They made most beautiful embroidery. Articles of clothing had vines, trees, fruits, flowers, and other designs worked on them and also words and mottoes and texts from the Bible. Some of the christening caps and robes of the babies had beautiful embroidered work on them. Among the embroidered goods of those days were the mourning pieces. They had worked on them weeping willows and urns, tombs and mourning figures, epitaphs, and names of deceased members of the family or friends with dates of their deaths.

One piece of embroidering which was done by every little girl in families of standing was the making of a sampler, which consisted of a long and narrow, or nearly square, piece of linen canvas with designs worked in colored silks and wools. These were among the works of children in early colonial times, as there is one still preserved made by a daughter of a Pilgrim Father and another bearing on it the date of 1654. In the older samplers there was little bother with realism in using the colors as a green horse might be alongside a blue tree and the green horse might have his legs worked in red. On them were worked crude or strangely represented trees and fruits and flowers and animals. There were verses embroidered and portions of hymns and sometimes pictures portraying family or public events. Some were quite pretentious, one such sampler shows the Old South Church with a coach passing by it and ladies and gentlemen on horses and afoot in the costumes of the time, and even a negro lad holding a horse, and birds flying in the air above them.

Laces were made for using on pillows and made on net for veils and collars and caps. "Girls spent years working on a single collar or tucker. Sometimes medallions of this net lace were embroidered down upon fine linen lawn. I have infants' caps of this beautiful work, finer than any needlework of to-day."[371]

Netting was another of their arts, the net being used on coverlets and curtains and valances, this kind being made of cotton thread or twine, while a finer kind was made of silk or fine cotton for trimming sacks and petticoats; also netted purses and work-bags as well as knitted ones were made. On small looms they made tapes and braids and ribbons for use as glove-ties, shoe-strings, hair-laces, stay-laces, garters, hatbands, belts, etc.

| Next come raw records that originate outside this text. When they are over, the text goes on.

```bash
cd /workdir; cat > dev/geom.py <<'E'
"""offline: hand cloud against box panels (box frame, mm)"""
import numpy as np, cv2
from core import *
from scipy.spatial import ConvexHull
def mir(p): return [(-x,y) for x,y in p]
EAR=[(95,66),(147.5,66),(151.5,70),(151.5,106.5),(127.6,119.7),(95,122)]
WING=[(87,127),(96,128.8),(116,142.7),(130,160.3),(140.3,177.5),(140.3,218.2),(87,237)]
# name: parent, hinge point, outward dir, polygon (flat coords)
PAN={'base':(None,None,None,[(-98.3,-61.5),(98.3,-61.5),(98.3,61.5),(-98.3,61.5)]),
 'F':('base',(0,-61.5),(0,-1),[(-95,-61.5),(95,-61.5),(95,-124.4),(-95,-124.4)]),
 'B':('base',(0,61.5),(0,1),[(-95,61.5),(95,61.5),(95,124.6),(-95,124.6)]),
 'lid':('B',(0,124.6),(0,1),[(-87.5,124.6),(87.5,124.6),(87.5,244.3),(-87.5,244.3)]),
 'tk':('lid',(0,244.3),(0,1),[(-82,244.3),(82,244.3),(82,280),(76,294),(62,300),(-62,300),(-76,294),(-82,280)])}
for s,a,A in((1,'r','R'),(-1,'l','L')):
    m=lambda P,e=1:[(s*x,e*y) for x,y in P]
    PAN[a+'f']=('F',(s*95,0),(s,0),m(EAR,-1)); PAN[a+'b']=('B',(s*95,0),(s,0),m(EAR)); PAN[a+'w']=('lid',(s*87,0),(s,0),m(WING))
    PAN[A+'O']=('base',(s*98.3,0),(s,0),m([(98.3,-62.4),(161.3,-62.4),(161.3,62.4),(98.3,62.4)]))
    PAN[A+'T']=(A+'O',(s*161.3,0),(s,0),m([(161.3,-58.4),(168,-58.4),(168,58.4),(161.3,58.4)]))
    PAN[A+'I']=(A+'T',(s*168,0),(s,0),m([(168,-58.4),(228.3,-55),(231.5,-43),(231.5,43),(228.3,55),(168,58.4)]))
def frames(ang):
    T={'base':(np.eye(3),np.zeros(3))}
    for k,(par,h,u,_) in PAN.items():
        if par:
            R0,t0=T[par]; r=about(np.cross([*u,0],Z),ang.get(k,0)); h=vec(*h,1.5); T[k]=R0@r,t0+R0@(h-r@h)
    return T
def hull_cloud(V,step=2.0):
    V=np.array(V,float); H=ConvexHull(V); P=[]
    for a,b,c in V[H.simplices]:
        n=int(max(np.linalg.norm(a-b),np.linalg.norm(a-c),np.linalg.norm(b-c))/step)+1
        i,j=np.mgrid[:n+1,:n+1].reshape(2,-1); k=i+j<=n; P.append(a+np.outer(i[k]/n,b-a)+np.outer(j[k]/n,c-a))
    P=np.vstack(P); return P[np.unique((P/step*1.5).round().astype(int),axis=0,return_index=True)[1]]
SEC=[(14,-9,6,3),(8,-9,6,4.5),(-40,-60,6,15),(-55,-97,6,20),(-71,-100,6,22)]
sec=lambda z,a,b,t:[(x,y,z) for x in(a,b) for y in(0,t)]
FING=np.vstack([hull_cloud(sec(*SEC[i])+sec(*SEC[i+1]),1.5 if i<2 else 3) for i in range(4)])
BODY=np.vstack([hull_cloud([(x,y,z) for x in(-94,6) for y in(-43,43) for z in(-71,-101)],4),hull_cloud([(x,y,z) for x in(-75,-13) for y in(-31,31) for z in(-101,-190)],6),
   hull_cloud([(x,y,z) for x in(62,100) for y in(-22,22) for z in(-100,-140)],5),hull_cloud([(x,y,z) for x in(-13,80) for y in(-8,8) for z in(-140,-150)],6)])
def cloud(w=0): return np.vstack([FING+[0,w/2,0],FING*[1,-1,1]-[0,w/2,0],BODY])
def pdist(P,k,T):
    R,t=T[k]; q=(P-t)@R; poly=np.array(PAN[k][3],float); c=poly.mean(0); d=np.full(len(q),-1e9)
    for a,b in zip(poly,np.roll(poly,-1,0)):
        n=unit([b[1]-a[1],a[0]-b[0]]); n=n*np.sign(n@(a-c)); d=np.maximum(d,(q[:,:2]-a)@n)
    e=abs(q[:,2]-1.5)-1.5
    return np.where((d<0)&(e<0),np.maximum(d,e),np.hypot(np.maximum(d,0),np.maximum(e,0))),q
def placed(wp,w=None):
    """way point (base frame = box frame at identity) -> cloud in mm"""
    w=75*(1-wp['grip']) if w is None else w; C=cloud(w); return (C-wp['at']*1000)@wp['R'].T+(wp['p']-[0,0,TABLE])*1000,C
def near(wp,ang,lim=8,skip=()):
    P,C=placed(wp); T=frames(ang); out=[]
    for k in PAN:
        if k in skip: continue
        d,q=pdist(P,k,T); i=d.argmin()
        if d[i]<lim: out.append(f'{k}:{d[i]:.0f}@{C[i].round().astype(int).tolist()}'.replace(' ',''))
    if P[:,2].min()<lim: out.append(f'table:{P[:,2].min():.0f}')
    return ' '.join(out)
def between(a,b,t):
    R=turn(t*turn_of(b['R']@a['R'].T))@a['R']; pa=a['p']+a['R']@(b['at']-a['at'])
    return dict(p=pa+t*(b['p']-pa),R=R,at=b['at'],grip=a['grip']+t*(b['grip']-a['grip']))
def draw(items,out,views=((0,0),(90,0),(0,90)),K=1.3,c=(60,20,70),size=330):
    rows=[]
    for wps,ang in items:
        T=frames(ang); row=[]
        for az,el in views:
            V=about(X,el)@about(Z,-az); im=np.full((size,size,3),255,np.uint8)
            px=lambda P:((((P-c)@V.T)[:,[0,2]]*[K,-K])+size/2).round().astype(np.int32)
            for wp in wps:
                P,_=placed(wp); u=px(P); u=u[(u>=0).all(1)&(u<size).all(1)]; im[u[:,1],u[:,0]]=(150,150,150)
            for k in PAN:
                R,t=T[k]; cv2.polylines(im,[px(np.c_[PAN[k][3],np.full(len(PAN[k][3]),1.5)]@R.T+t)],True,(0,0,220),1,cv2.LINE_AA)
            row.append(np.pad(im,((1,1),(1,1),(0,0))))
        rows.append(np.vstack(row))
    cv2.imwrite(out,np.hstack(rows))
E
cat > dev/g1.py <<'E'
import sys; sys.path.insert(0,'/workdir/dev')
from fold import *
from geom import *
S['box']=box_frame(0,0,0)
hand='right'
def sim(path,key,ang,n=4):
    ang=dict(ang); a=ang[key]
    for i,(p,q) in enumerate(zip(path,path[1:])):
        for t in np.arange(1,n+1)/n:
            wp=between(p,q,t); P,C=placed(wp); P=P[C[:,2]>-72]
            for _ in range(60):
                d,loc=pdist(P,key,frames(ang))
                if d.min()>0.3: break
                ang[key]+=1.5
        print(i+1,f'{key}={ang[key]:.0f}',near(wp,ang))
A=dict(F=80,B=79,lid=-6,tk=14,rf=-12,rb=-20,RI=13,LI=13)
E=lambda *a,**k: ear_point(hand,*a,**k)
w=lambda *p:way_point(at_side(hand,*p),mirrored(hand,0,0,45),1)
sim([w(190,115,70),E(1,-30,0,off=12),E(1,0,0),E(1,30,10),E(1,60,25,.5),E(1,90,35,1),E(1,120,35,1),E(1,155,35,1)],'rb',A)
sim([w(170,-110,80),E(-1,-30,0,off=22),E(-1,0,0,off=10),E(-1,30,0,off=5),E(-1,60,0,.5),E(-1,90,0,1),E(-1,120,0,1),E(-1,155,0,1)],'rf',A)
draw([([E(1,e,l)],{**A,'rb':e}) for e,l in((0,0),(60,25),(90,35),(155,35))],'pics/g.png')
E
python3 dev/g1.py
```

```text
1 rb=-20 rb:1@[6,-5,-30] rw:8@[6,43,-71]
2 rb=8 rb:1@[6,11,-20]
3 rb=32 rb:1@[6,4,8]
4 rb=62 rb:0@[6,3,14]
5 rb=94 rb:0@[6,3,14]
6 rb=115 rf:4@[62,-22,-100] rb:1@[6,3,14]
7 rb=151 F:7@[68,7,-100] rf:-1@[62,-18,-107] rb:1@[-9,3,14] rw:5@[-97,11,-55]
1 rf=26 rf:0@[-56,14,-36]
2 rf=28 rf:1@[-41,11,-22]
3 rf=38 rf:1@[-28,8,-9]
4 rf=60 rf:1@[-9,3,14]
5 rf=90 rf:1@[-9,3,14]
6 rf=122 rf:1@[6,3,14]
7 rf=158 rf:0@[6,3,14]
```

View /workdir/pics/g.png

They did painting on glass, representing fruits and flowers, and an especial subject was coats of arms. They made feather-work, which consisted in pasting small feathers or portions of feathers together to form flowers for use on head-dresses and bonnets. Another form of decorative work indulged in by colonial women was the cutting of designs out of stiff paper with scissors. They cut out coats of arms, valentines, wreaths of flowers, marine views, religious symbols, animals, landscapes, and other designs. They were sometimes mounted on black paper, framed and glazed, and given as presents to friends.

Religion.

The first places of worship in Virginia were thus described by Captain John Smith:

"Wee did hang an awning, which is an old saile, to three of foure trees to shadow us from the Sunne; our walls were railes of wood; our seats unhewed trees till we cut plankes; our Pulpit a bar of wood nailed to two neighbouring trees. In foul weather we shifted into an old rotten tent; this came by way of adventure for new. This was our Church till we built a homely thing like a barne set upon Cratchets, covered with rafts, sedge, and earth; so also was the walls; the best of our houses were of like curiosity, that could neither well defend from wind nor rain."[373]

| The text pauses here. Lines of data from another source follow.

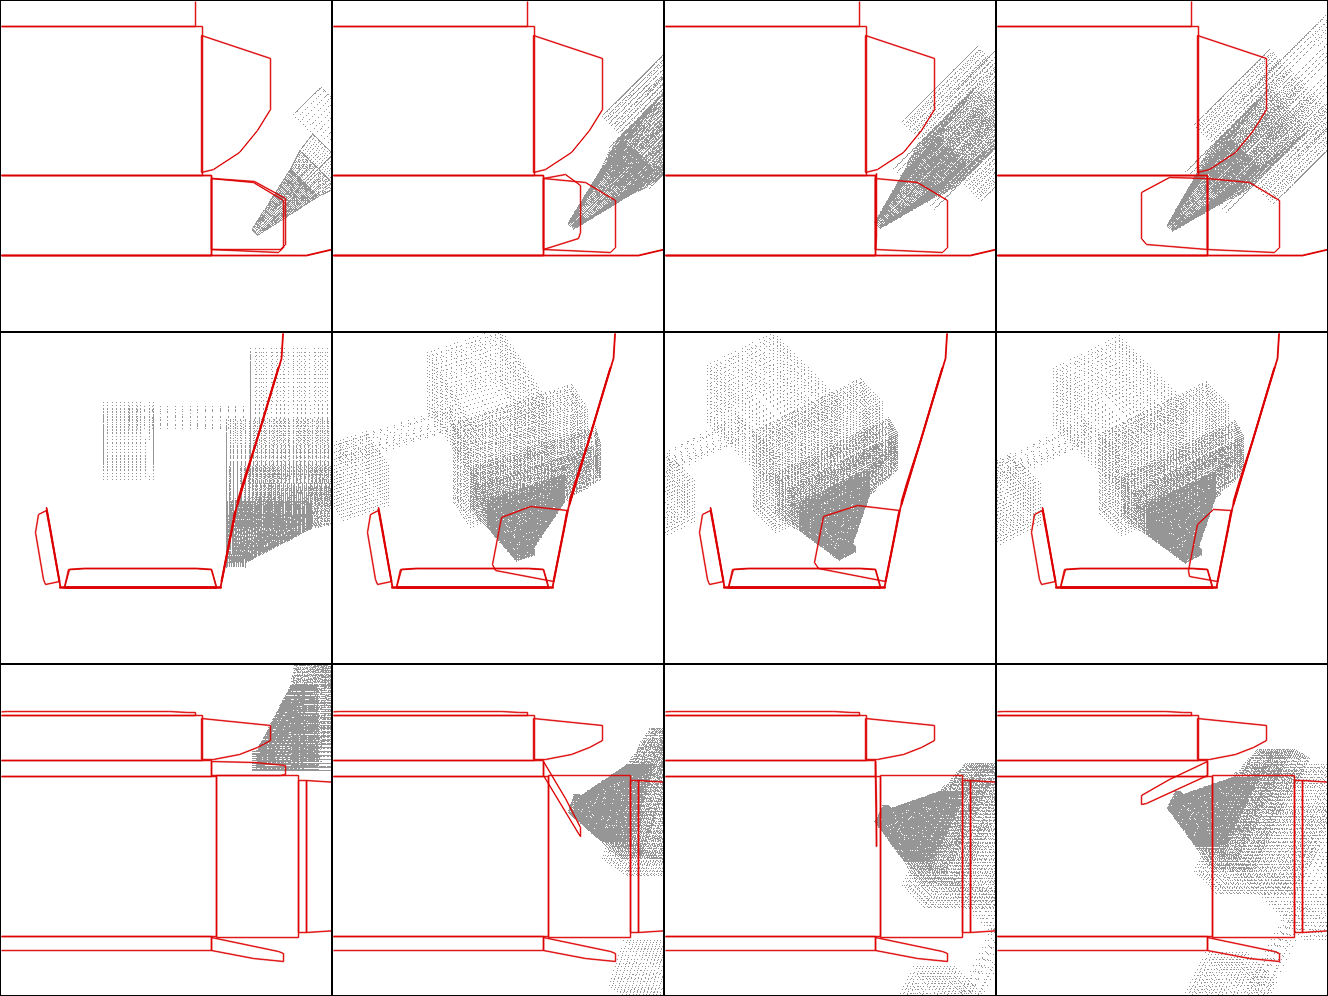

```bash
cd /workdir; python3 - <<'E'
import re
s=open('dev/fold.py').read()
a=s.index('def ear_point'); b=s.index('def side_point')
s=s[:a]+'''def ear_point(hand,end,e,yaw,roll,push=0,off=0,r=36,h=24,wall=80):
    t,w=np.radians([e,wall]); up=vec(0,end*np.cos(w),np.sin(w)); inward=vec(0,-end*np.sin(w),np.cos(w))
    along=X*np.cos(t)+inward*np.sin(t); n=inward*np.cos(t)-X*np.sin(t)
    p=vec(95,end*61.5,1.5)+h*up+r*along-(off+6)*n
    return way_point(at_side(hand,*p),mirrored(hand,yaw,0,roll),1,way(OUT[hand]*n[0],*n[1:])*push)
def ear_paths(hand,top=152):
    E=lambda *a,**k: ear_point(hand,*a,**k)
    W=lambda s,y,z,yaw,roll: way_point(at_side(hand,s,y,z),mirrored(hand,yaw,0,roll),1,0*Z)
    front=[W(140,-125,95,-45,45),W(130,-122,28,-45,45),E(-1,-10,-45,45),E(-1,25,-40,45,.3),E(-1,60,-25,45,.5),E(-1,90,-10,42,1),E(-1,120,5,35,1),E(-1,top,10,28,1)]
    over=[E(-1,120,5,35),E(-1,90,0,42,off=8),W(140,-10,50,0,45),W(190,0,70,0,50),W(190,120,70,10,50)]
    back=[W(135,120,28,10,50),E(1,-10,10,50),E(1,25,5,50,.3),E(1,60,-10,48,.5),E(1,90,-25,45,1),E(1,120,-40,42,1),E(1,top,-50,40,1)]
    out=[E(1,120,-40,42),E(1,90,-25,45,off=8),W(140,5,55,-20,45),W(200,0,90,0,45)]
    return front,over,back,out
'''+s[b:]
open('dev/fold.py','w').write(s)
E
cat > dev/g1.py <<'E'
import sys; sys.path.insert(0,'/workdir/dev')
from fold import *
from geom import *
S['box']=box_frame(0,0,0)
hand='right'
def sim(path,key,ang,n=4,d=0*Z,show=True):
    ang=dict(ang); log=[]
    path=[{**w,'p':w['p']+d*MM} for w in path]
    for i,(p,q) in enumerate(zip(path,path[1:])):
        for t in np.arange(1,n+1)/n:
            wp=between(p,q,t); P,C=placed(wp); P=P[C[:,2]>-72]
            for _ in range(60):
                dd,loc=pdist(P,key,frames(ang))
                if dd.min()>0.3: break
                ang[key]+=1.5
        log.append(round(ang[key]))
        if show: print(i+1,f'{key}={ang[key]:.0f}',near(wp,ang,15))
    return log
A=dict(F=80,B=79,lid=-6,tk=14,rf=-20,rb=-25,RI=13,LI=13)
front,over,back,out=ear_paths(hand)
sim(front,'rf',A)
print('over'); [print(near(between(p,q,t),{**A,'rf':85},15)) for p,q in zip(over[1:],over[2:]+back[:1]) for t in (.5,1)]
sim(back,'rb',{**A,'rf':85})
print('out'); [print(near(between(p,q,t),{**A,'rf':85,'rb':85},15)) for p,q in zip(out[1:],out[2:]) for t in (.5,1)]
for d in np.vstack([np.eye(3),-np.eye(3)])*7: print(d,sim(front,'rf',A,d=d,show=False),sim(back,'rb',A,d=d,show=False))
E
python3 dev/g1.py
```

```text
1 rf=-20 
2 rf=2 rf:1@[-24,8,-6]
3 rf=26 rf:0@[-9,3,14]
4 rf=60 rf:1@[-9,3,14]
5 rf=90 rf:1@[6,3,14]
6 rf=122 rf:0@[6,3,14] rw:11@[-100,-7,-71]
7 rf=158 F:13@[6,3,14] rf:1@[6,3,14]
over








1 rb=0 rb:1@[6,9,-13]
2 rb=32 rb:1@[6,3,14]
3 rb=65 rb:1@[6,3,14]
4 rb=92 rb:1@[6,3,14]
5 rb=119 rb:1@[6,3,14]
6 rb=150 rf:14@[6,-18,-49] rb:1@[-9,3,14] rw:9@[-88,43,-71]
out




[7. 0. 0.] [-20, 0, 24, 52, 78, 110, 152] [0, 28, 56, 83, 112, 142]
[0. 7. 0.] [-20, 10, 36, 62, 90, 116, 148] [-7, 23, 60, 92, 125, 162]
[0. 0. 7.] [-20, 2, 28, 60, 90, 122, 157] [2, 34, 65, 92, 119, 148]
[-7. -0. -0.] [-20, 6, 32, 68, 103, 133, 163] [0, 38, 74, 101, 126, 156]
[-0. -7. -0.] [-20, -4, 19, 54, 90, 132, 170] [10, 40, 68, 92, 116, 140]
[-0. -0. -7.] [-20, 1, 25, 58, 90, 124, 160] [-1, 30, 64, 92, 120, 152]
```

In a short time a timber church sixty feet long was built and some years afterward this church was replaced by a brick one. Some of the churches in the Southern colonies were modeled in shape after the old English churches and were built of stone, but most of them were wooden buildings without "spires or towers or steeples."

In 1646 the Dutch built a little wooden church in Fort Orange. The first church at Albany was built in 1657 and it was simply a blockhouse with loopholes for permitting guns to be fired through in case of an Indian attack and three small cannon were placed on the roof. The first church in New Amsterdam was built of stone and it was seventy-two feet long. The first church in Brooklyn was built in 1666 and it had thick stone walls with a steep peaked roof with an open belfry on top. Many of the old Dutch churches were six-sided or eight-sided with a high, steep, pyramidal roof, topped with a belfry on which was a weather-vane.